PTSD as the Primary Disorder
The current first line of therapy in PTSD is exposure therapy because it was consistently effective in treating all types of PTSD and shows significantly higher adherence rates than other types of treatments (Hembree et al., 2003). Even though it is emotionally challenging, there are no documented exacerbations that resulted in worsening of PTSD symptoms or interfered with the accelerated recovery progress in patients (Rauch, Eftekhari, & Ruzek, 2012), and building a successful therapeutic alliance in the early stages of treatment can improve emotional regulation in child abuse victims during the intense interventions of exposure therapy (Cloitre et al., 2004).
Therapeutic Alliance
The strength of the patient-therapist relationship is the most important determinant of successful outcome, regardless of the type of disorder or treatment modality. However, the existing literature suggests that it is necessary to build a therapeutic alliance in the early stages of the treatment to maximize the probability of positive outcomes (as cited in Cloitre et al., 2004). The study by Cloitre et al. (2004) found that building a strong and positive therapeutic alliance during the initial stages of the cognitive-behavioral therapy, but the importance of strong therapeutic alliances is generalized to all treatments and types of disorders.
Conclusion
All forms of child abuse, including indirect exposure to domestic violence, can result in developmental impairment. Consequently, children and adolescents will have difficulties with affect regulation, attention allocation, negative self-concepts, maladaptive behavior, and anxiety in interpersonal relationships. Cases of severe and frequent abuse, in which children have low resilience levels to environmental stressors, can also result in PTSD development. Whenever present, PTSD should be treated as a primary disorder, despite the frequent comorbidities with depression and anxiety. Without PTSD, the treatments need to focus on managing symptoms caused by childhood abuse and modifying maladaptive behaviors. In both cases, building a strong therapeutic alliance early is a critical determinant of successful treatment outcomes.
References
Cloitre, M., Chase Stovall-McClough, K., Miranda, R., & Chemtob, C. M. (2004). Therapeutic alliance, negative mood regulation, and treatment outcome in child abuse-related posttraumatic stress disorder. Journal of Consulting and Clinical Psychology, 72(3), 411-416.
Hembree, E. A., Foa, E. B., Dorfan, N. M., Street, G. P., Kowalski, J., & Tu, X. (2003) Do patients drop out prematurely from exposure therapy for PTSD? Journal of Traumatic Stress, 16(6), 555–62.
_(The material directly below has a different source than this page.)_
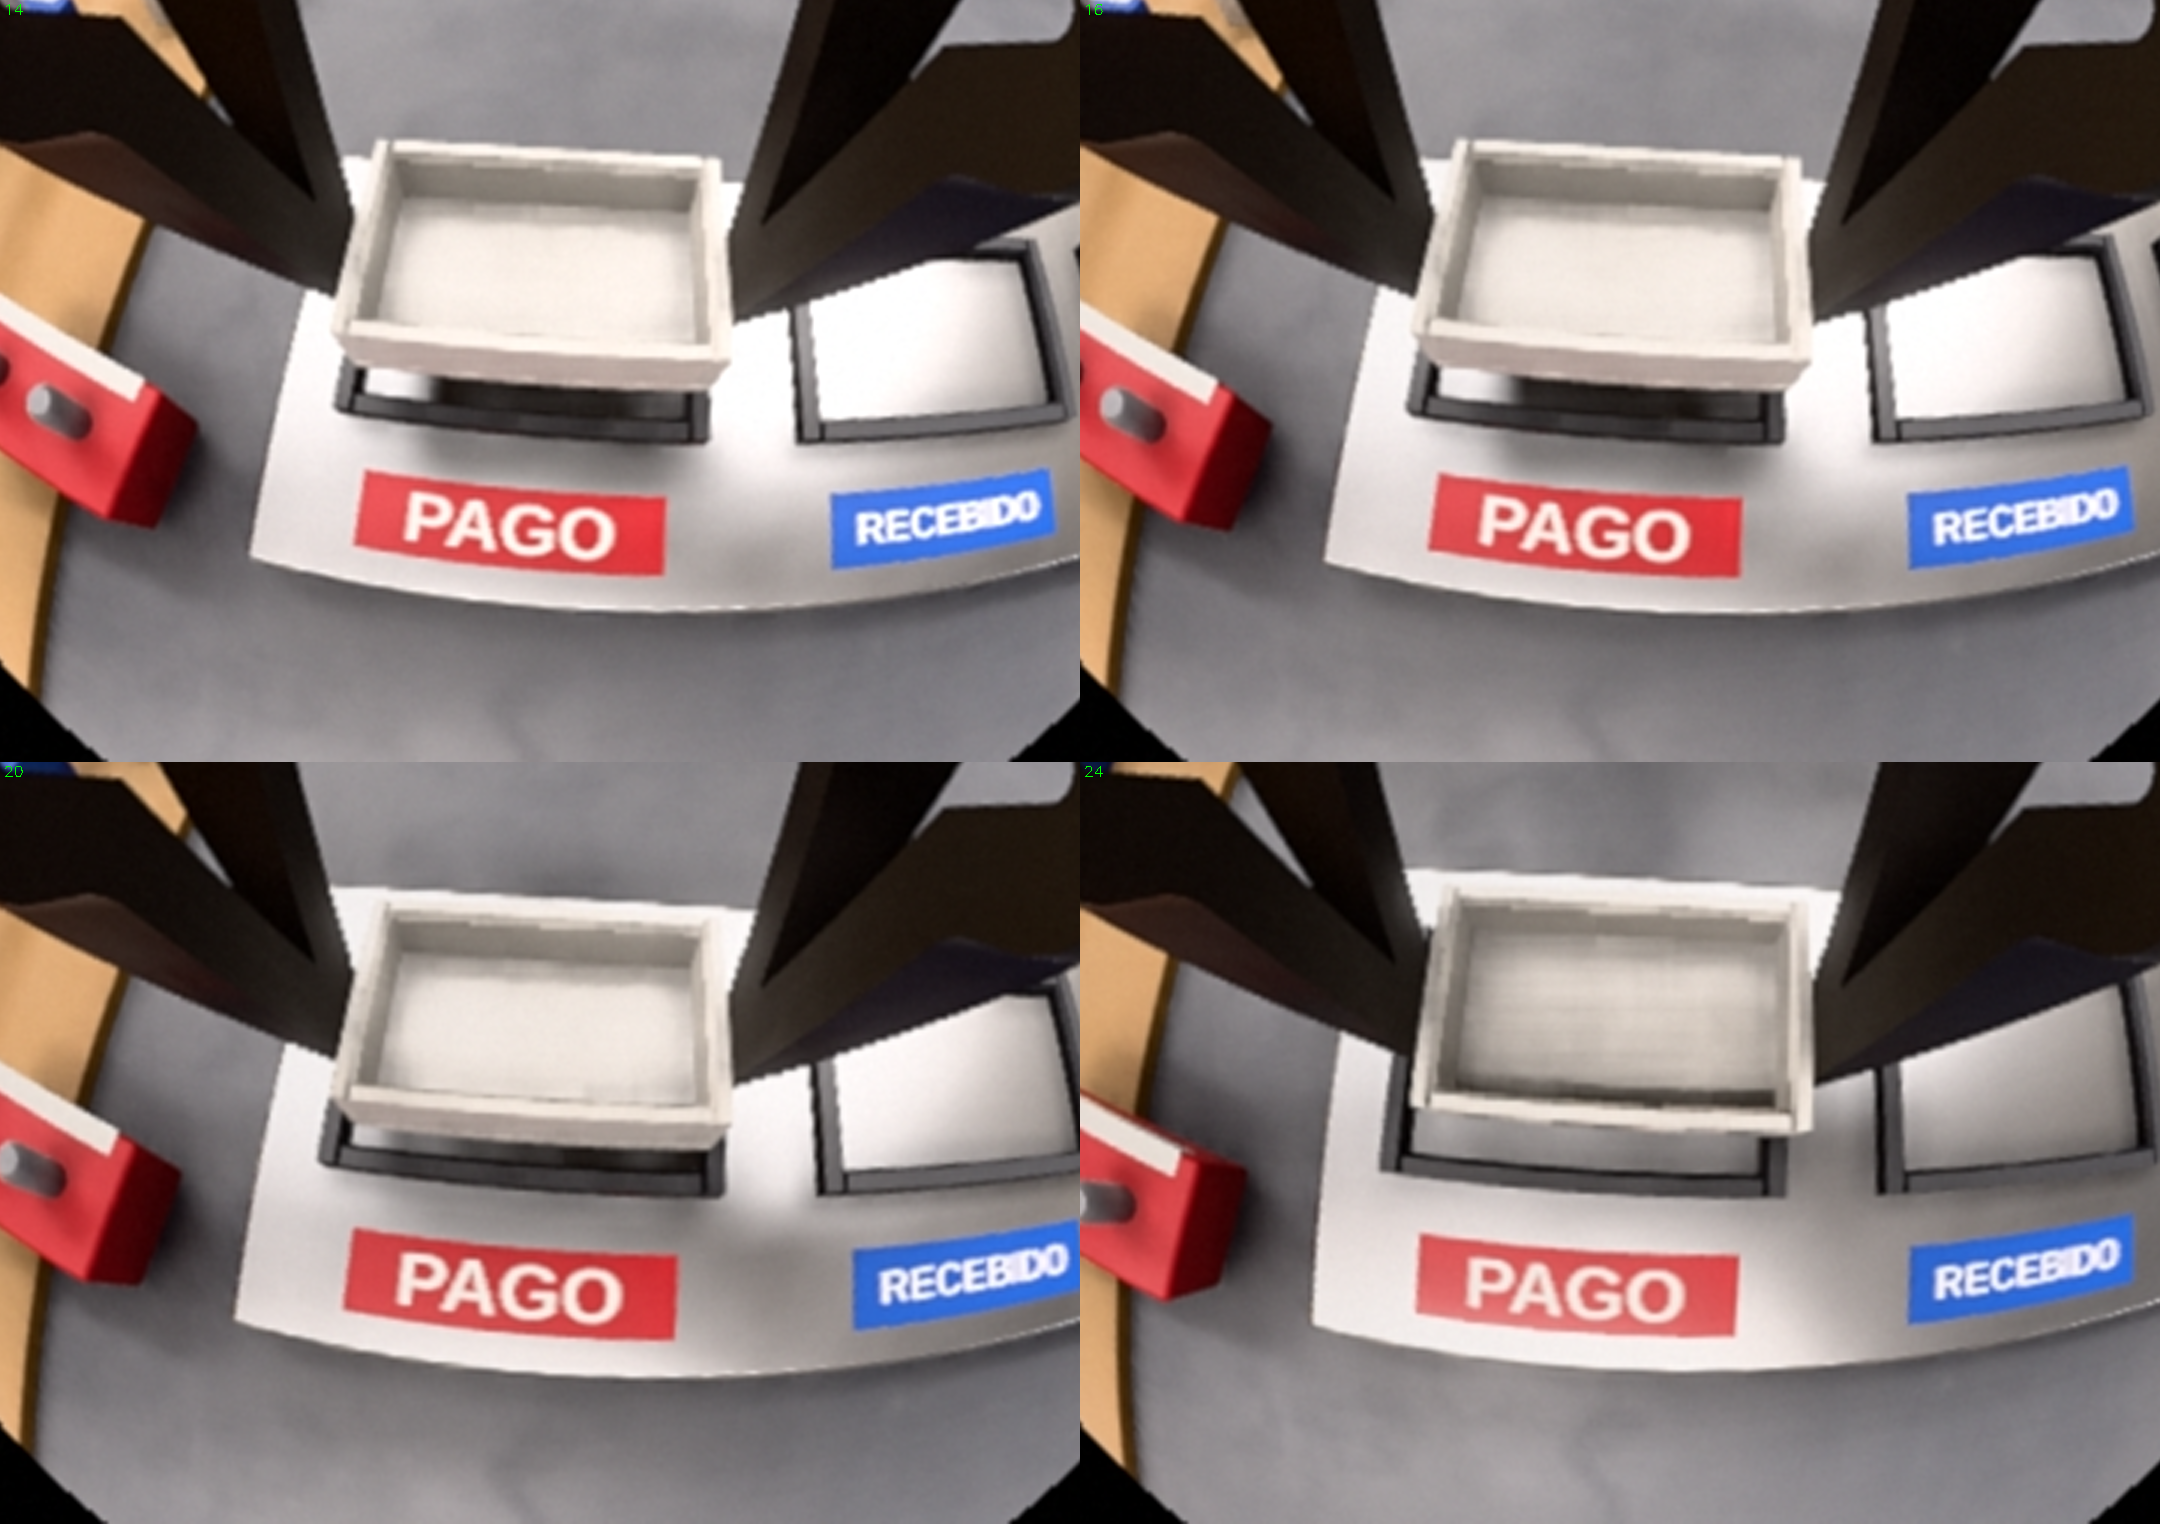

Hopton, J. L., & Huta, V. (2012). Evaluation of an intervention designed for men who were abused in childhood and are experiencing symptoms of posttraumatic stress disorder. Psychology of Men & Masculinity, 14(3), 300-313.
Margolin, G., & Vickerman, K. A. (2011). Posttraumatic stress in children and adolescents exposed to family violence: I. Overview and issues. Cope and Family Psychology: Research and Practice, 1(S), 63-73.
Riggs, S. A., Cusimano, A. M., & Benson, K. M. (2011). Childhood emotional abuse and attachment processes in the dyadic adjustment of dating couples. Journal of Counseling Psychology, 58(1), 126-138.
Shackman, J. E., Shackman, A. J., & Pollak, S. D. (2007). Physical abuse amplifies attention to threat and increases anxiety in children. Emotion, 7(4), 838-852.
Sloan, D. M., Bovin, M. J., & Schnurr, P. P. (2012). Review of group treatment for PTSD. Journal of Rehabilitation Research and Development, 49(5), 689-702.